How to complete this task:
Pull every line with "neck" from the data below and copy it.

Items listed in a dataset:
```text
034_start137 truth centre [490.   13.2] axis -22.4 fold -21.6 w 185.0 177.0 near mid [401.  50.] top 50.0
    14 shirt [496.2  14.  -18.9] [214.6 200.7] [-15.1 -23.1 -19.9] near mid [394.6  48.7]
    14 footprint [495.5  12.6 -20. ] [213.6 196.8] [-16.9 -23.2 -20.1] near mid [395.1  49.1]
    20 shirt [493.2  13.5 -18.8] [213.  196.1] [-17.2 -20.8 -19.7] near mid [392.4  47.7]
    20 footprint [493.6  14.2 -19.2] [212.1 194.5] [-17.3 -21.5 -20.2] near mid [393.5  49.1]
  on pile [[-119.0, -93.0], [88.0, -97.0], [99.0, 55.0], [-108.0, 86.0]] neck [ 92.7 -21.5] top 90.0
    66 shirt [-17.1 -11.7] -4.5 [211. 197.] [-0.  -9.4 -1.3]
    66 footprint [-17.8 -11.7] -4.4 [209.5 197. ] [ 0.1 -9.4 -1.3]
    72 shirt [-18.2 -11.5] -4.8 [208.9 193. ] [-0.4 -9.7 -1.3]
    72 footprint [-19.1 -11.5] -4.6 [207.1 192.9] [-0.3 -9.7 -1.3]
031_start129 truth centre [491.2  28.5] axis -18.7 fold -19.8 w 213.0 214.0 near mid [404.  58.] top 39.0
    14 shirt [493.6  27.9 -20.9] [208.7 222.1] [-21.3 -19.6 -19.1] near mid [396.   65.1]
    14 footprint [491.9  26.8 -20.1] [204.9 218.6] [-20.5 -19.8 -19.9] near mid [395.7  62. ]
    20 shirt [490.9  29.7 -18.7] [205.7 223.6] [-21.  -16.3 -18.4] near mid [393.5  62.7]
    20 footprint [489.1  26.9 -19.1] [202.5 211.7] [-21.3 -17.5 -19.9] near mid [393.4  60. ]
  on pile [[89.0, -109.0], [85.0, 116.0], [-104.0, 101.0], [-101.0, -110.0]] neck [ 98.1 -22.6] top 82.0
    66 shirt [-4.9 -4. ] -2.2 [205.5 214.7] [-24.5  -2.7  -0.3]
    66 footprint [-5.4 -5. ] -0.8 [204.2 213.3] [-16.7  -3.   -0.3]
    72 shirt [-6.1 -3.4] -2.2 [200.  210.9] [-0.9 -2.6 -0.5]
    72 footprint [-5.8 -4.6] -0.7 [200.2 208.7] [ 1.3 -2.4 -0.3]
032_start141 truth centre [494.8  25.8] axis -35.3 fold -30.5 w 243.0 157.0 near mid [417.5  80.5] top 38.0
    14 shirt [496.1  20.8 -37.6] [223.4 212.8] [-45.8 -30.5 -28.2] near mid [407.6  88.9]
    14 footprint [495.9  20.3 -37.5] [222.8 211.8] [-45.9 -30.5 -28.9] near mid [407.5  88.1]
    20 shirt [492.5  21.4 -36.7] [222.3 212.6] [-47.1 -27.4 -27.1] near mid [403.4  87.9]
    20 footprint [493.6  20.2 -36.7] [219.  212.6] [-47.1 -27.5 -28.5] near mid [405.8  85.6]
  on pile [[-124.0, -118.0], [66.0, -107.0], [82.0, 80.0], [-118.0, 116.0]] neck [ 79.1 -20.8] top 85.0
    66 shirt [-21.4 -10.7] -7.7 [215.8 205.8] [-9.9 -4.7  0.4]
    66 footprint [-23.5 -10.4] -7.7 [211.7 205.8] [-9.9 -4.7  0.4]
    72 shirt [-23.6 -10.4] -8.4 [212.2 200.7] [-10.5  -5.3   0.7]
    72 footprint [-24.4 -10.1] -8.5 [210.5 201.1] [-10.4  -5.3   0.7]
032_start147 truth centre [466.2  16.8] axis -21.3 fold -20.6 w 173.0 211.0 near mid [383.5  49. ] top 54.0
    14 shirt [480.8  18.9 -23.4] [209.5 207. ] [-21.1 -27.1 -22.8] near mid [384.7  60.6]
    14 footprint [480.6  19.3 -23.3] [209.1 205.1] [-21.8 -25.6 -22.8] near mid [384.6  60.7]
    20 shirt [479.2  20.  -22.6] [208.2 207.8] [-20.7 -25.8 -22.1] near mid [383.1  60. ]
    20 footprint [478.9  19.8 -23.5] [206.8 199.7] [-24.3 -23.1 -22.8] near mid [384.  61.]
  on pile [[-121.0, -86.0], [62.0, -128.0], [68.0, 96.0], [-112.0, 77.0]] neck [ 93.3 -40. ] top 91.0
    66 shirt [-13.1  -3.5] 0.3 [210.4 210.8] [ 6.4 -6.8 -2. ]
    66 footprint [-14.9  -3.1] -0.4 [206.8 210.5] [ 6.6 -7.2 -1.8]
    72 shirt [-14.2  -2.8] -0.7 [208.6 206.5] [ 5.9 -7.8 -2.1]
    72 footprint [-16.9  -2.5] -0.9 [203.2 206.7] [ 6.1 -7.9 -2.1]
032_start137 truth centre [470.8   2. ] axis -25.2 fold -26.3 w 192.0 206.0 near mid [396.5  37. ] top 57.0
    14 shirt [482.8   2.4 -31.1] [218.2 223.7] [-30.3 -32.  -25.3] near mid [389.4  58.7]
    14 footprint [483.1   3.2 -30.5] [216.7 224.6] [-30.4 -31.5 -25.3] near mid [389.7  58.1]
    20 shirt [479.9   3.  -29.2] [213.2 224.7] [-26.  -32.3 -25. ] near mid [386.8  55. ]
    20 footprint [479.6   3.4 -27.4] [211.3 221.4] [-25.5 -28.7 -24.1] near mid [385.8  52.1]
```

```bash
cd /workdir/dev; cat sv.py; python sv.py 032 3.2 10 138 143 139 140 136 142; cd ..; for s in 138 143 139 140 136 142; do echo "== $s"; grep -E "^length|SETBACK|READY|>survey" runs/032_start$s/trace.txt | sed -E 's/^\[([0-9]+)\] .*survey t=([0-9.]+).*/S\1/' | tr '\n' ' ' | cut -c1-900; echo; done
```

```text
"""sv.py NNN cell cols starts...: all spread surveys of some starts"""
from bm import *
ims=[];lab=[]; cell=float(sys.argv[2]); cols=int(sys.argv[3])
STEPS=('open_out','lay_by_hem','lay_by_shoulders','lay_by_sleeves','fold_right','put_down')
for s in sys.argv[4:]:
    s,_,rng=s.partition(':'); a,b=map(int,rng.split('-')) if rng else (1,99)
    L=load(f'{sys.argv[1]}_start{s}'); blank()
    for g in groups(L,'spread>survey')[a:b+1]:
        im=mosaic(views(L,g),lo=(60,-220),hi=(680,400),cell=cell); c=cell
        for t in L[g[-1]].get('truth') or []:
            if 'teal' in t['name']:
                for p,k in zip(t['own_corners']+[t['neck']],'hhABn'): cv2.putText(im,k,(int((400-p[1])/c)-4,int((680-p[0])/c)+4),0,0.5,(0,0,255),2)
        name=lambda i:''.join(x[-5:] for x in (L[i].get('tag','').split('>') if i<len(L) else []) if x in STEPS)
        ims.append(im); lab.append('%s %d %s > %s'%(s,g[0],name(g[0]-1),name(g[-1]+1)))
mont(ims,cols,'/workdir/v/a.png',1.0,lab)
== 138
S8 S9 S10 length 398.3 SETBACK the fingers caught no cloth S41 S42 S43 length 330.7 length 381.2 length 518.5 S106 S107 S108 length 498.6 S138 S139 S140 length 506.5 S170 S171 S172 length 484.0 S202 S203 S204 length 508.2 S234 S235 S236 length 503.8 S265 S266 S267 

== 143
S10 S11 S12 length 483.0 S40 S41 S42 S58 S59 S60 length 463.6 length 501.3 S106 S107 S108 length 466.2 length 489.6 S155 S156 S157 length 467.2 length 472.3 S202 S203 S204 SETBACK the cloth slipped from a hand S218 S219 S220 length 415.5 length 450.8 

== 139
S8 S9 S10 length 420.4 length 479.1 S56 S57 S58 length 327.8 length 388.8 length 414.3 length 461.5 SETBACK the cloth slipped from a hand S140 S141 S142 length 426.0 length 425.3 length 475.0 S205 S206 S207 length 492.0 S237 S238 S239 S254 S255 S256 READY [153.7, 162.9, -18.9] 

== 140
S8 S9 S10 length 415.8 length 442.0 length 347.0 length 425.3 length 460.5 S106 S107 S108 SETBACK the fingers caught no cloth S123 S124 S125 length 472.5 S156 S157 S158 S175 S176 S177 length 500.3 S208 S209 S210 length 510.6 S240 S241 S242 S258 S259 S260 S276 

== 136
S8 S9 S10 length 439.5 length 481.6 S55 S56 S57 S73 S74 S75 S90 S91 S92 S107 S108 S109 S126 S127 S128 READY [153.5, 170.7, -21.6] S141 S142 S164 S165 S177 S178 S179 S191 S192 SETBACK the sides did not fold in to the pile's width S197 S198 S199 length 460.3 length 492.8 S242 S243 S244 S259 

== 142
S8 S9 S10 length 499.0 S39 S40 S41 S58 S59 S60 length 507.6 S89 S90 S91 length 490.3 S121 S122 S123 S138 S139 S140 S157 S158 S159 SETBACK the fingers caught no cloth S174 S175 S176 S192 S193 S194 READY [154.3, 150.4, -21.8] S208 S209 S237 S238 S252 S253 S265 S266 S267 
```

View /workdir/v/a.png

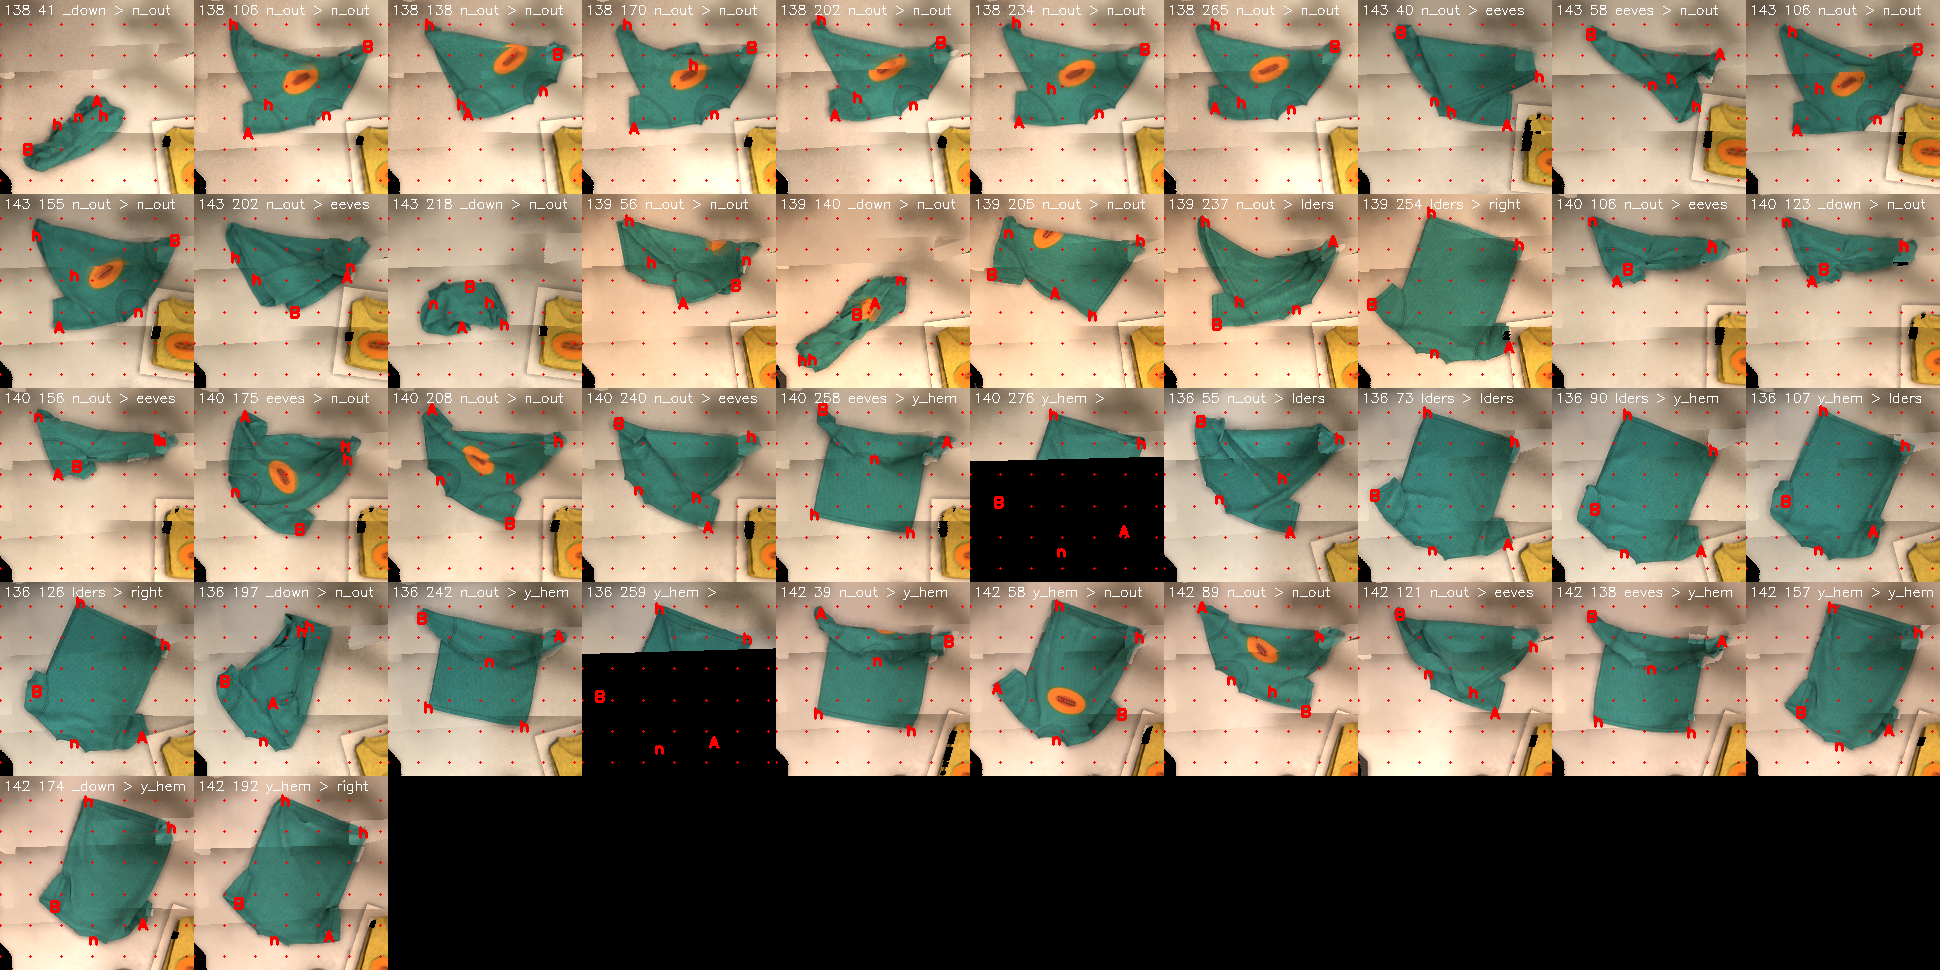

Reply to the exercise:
  on pile [[-119.0, -93.0], [88.0, -97.0], [99.0, 55.0], [-108.0, 86.0]] neck [ 92.7 -21.5] top 90.0
  on pile [[89.0, -109.0], [85.0, 116.0], [-104.0, 101.0], [-101.0, -110.0]] neck [ 98.1 -22.6] top 82.0
  on pile [[-124.0, -118.0], [66.0, -107.0], [82.0, 80.0], [-118.0, 116.0]] neck [ 79.1 -20.8] top 85.0
  on pile [[-121.0, -86.0], [62.0, -128.0], [68.0, 96.0], [-112.0, 77.0]] neck [ 93.3 -40. ] top 91.0
                for p,k in zip(t['own_corners']+[t['neck']],'hhABn'): cv2.putText(im,k,(int((400-p[1])/c)-4,int((680-p[0])/c)+4),0,0.5,(0,0,255),2)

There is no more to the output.